C’est difficile à dire. Mais je constate que le secteur de la construction est saturé. Pas juste au Luxembourg, mais également dans la Grande Région.

Venons-en au périmètre constructible. Dans la Ville de Luxembourg, la décision a été prise, dès le début des travaux sur le PAG, de ne pas l’étendre. Or, si la main publique veut acquérir du foncier, elle doit le faire en-dehors du périmètre. Devra-t-on dès lors reposer la question de l’extension du périmètre ?

Dans la plupart des PAG, les périmètres ont été étendues.

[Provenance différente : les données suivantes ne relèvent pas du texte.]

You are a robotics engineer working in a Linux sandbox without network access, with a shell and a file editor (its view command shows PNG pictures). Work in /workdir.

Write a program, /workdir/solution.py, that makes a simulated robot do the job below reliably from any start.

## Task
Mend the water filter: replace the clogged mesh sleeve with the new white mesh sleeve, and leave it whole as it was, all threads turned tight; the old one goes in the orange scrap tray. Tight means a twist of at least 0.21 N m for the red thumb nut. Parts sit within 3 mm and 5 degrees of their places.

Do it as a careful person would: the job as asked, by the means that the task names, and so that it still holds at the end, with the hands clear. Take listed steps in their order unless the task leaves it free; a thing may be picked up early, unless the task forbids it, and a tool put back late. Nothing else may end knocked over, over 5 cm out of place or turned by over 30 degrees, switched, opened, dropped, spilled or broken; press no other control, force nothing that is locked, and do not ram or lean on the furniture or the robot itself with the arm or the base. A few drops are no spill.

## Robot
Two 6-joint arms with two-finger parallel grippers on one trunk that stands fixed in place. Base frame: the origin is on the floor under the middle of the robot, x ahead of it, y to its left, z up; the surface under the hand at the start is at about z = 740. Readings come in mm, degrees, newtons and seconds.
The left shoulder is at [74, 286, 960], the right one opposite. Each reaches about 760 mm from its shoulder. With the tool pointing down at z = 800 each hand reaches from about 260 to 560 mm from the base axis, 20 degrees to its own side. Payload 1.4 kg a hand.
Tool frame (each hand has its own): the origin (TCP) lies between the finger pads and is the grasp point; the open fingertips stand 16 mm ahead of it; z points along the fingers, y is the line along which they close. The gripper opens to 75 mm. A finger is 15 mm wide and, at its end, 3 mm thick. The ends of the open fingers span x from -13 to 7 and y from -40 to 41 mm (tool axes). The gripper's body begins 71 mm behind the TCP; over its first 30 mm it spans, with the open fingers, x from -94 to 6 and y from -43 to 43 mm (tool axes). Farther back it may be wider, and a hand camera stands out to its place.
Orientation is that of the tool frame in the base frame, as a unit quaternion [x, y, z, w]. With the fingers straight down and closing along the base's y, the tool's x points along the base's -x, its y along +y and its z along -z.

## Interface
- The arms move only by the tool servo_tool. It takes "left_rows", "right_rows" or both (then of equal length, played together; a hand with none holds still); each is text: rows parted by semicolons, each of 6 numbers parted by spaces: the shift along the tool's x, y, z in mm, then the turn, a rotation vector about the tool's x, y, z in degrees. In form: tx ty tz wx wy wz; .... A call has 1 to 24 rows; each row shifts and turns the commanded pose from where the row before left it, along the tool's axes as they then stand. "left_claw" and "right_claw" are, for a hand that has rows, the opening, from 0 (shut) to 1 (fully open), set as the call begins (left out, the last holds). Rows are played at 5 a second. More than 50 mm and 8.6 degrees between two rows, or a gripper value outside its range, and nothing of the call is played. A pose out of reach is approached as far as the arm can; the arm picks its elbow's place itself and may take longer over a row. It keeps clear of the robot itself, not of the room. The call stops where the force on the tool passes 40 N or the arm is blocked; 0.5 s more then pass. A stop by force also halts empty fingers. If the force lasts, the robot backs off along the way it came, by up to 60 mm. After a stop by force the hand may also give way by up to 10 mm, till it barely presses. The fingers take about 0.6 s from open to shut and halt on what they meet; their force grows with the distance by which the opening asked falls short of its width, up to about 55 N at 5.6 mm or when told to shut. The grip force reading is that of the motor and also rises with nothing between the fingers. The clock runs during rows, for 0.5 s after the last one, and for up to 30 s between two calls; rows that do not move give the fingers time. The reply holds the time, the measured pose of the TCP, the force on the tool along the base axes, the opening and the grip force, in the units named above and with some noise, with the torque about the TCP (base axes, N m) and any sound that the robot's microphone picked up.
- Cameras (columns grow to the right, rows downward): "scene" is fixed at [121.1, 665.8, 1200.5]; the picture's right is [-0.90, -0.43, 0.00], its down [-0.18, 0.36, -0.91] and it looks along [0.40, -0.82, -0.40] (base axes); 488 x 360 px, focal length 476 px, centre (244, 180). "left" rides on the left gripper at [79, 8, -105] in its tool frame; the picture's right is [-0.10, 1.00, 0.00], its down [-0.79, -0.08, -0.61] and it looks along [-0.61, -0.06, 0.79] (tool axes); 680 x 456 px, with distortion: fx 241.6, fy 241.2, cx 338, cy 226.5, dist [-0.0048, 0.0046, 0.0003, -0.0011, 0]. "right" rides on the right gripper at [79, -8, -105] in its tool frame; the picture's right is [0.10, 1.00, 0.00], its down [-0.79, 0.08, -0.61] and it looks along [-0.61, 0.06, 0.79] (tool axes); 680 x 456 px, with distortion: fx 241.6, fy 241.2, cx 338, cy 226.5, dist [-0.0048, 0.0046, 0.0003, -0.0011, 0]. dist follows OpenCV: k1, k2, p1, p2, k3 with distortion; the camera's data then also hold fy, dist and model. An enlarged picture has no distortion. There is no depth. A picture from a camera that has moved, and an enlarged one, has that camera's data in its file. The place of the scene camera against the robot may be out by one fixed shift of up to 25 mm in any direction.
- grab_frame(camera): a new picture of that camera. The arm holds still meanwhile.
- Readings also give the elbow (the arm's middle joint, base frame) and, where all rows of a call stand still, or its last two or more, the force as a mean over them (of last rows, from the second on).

Mais la Ville de Luxembourg est dans une situation quelque peu particulière : Il y a énormément de réserves foncières au sein du périmètre. En plus, son territoire est relativement restreint. La décision de ne pas ouvrir le périmètre me semble donc la bonne.

Mais le gros de ces réserves foncières n’appartient pas à la commune.

En majorité, elles appartiennent à des propriétaires privés.

C’est-à-dire que le public devra attendre que ceux-ci se sentiront un intérêt à développer leurs parcelles ?

Oui, mais il y a également des superficies classées en zone d’aménagement différé, qui ne peuvent être développées immédiatement. La Ville dirige donc son développement de manière ciblée. Il est important de ne pas provoquer une croissance trop rapide. Mais pour éviter que des propriétaires laissent traîner leurs parcelles indéfiniment, nous allons créer l’instrument du Baulandvertrag [en attente d’un avis du Conseil d’État] : Il impose des délais fixes pour construire, et ceci de manière obligatoire, pour les terrains nouvellement classés en zone constructible. Dès lors, les propriétaires auront le choix : Soit ils développeront leurs parcelles dans un certain délai, soit ils perdront le droit de construire.